As I pottered around the house, Cam was working on his computer. For whatever reason I made point to stop in to see what he was doing. Our house sale was over, and he had just paid off all of our debts. “Wow!” I said, looking at the screen of transactions and numbers. A good feeling swept over me, it was excitement. Even though a mortgage serves a purpose, there is a wonderful feeling to be had, living life without debt. We hugged and I congratulated and thanked him, because with me not having a wage, he largely steers our financial ship. In that moment I truly felt rich and light. Funny how owning nothing can make you feel rich? Right now we are rich in choice, and my gosh, I felt like anything was possible.
Then, the most important thing of our day happened. We started setting up Bluebell’s new house. Bluebell has taken up residence on a shelf in a nook leading to the girl’s room. She now lives at a light filled window, and has a view of the bay, which she is very happy about. For Blue Bell, who owns her house, life just got a whole lot better. “Bluebell, what do you think of your new view?” I asked. “EEee, don’t bother me Kirsty, I am setting up house, I am too busy for your small talk! No small talk” she shrieked. That fairy of ours can be so persnickety.
“What was your favorite part of your day?” Elle said as I tucked her into bed. “Hmm, well gosh, so many good things happened today!” I said, thinking of everything. Elle is open to hearing almost anything, but I have to include at least one thing involving her. “Well, I think it was when you came to me, and told me you think you like life better without using ipad.”
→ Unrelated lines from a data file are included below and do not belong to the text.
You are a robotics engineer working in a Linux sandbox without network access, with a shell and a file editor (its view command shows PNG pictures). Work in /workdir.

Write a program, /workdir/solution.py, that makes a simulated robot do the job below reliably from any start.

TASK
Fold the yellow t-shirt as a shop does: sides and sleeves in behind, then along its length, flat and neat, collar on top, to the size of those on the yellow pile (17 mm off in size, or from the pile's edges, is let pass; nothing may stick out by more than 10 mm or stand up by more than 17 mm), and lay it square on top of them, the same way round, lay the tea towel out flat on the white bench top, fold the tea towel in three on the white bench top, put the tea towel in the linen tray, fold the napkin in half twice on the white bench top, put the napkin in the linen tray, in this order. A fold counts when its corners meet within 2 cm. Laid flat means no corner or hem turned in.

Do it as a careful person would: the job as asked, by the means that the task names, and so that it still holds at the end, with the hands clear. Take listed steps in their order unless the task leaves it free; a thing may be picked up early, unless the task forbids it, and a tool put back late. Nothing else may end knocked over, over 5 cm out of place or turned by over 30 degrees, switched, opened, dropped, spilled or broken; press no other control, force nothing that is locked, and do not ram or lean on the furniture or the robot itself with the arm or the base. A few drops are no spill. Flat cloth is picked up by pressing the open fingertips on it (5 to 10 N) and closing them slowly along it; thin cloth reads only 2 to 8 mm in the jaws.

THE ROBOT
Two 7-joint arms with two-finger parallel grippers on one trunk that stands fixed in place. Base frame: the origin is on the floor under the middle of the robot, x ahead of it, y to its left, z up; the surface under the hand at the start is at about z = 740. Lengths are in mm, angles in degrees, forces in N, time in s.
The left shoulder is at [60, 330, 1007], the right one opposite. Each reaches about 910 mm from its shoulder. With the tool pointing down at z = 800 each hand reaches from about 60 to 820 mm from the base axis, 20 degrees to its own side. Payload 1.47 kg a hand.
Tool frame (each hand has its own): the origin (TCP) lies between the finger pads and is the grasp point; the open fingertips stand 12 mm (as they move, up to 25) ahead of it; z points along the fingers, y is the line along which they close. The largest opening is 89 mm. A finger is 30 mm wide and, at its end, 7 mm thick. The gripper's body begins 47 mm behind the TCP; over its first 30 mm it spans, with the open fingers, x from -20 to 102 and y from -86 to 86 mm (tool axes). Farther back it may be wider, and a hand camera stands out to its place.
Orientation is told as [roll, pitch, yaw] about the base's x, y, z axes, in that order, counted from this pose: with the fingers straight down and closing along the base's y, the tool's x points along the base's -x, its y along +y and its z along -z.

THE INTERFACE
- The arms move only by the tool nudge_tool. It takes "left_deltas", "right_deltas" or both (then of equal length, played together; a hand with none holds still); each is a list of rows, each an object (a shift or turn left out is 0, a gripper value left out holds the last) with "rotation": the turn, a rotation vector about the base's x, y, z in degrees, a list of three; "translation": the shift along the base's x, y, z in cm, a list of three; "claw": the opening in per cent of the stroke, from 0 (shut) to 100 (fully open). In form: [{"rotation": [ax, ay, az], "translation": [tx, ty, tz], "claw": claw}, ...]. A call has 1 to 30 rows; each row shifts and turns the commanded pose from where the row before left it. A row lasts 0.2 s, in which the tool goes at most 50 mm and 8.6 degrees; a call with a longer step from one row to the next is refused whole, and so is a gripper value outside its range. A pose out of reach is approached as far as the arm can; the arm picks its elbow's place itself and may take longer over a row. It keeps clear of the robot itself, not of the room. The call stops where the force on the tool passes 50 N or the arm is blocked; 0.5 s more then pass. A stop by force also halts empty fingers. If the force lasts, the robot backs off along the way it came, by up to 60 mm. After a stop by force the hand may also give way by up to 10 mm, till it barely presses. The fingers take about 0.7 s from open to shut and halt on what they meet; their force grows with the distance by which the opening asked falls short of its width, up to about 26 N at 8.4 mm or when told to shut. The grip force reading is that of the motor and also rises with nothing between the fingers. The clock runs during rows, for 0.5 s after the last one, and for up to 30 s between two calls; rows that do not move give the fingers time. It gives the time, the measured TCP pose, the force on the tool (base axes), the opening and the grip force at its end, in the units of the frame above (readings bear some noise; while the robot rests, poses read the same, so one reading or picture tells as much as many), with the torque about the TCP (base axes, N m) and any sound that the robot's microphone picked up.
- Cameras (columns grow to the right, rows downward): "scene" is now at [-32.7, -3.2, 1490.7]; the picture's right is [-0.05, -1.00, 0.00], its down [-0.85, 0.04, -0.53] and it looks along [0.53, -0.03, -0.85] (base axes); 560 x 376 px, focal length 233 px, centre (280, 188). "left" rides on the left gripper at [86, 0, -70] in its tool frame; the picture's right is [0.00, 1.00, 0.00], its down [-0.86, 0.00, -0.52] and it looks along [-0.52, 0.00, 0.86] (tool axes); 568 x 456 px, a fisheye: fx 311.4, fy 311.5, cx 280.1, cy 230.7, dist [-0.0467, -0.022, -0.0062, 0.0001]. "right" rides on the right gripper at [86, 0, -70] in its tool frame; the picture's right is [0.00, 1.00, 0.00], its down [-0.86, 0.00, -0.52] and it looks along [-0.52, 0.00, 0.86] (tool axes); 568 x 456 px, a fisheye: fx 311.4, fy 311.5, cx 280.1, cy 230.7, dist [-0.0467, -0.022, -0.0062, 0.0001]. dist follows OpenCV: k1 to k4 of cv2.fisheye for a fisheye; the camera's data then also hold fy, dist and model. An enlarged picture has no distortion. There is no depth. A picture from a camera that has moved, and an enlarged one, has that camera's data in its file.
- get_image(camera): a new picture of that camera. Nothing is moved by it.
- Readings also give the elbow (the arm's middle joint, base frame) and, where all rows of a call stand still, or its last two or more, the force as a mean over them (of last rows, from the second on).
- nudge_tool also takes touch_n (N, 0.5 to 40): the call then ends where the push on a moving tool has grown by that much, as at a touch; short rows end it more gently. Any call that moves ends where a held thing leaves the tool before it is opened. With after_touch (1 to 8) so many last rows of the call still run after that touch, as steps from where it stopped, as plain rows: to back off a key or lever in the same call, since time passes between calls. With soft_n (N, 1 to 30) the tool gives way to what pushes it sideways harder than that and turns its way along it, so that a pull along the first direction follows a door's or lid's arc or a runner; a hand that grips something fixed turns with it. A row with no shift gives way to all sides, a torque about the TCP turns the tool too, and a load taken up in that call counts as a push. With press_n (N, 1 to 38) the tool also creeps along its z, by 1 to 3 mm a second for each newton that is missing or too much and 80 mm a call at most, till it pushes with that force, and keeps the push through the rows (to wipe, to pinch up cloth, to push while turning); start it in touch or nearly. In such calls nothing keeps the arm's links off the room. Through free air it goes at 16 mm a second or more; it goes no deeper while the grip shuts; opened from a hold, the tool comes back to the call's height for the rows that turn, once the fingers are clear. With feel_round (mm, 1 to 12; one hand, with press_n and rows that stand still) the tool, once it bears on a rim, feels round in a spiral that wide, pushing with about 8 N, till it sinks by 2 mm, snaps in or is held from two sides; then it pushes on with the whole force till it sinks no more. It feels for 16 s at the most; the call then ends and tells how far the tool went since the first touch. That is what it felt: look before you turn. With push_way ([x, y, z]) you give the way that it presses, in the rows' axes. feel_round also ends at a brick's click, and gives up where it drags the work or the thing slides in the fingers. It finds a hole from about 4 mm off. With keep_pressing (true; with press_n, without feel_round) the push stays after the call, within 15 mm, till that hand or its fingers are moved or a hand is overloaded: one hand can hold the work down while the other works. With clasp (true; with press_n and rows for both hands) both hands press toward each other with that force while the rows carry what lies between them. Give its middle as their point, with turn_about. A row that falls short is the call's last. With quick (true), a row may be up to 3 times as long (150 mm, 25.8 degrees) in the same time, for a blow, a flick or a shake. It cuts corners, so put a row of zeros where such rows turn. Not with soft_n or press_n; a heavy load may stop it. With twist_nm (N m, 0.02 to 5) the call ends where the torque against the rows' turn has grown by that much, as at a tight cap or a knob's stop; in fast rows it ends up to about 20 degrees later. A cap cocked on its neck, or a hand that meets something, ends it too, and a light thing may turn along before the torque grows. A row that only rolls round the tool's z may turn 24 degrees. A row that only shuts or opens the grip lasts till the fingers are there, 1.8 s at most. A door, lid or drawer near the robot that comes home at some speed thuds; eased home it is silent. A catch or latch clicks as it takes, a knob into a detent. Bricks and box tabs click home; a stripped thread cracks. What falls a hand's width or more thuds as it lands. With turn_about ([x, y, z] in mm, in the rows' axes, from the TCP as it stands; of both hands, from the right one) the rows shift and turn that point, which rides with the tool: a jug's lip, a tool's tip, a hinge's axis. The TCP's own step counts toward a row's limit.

Sitting at the table, writing out the grocery list, Elle came over to me and slipped her arms around my neck, drawing me in close. With her blue eyes looking earnest, I could tell she had a deep thought to share. “Mama, since I have gone three days without using ipaddy I have liked it better and I thought I would just go without it here.” My heart exploded. Elle’s maturity, seems well beyond her years and I often question how this child came to be so wise? Wiser than me that is for certain. When I think how I have struggled, and the drama I have created to lessen my use of a device, and here was Elle, so calm and sensible and serene. “Oh, that is so good to hear!” I exclaimed, taking her into my arms for a bear hug. “That sounds like a very wise choice.” Isn’t it amazing how the children know deep down what is best for themselves if given the chance to experience change.
Thank you for reading Magnesium Blue
3 thoughts on “15. Getting Settled”
I love reading about your new adventure!
And I can’t wait to hear about your girls and school. If I were to stop homeschooling I would put my children in a Waldorf school.
Please keep writing! 🙂
Gorgeous writing. Loved this!! ❤️
I like the idea of a plant swap. I have a very tiny garden, as I live in an apartment, full of very happy aloe. It keeps putting off baby aloe and I would love to share it. I’m sure you will gather a new family of plants in time.
(I keep checking back for the latest post. I do love your writing. Take care.)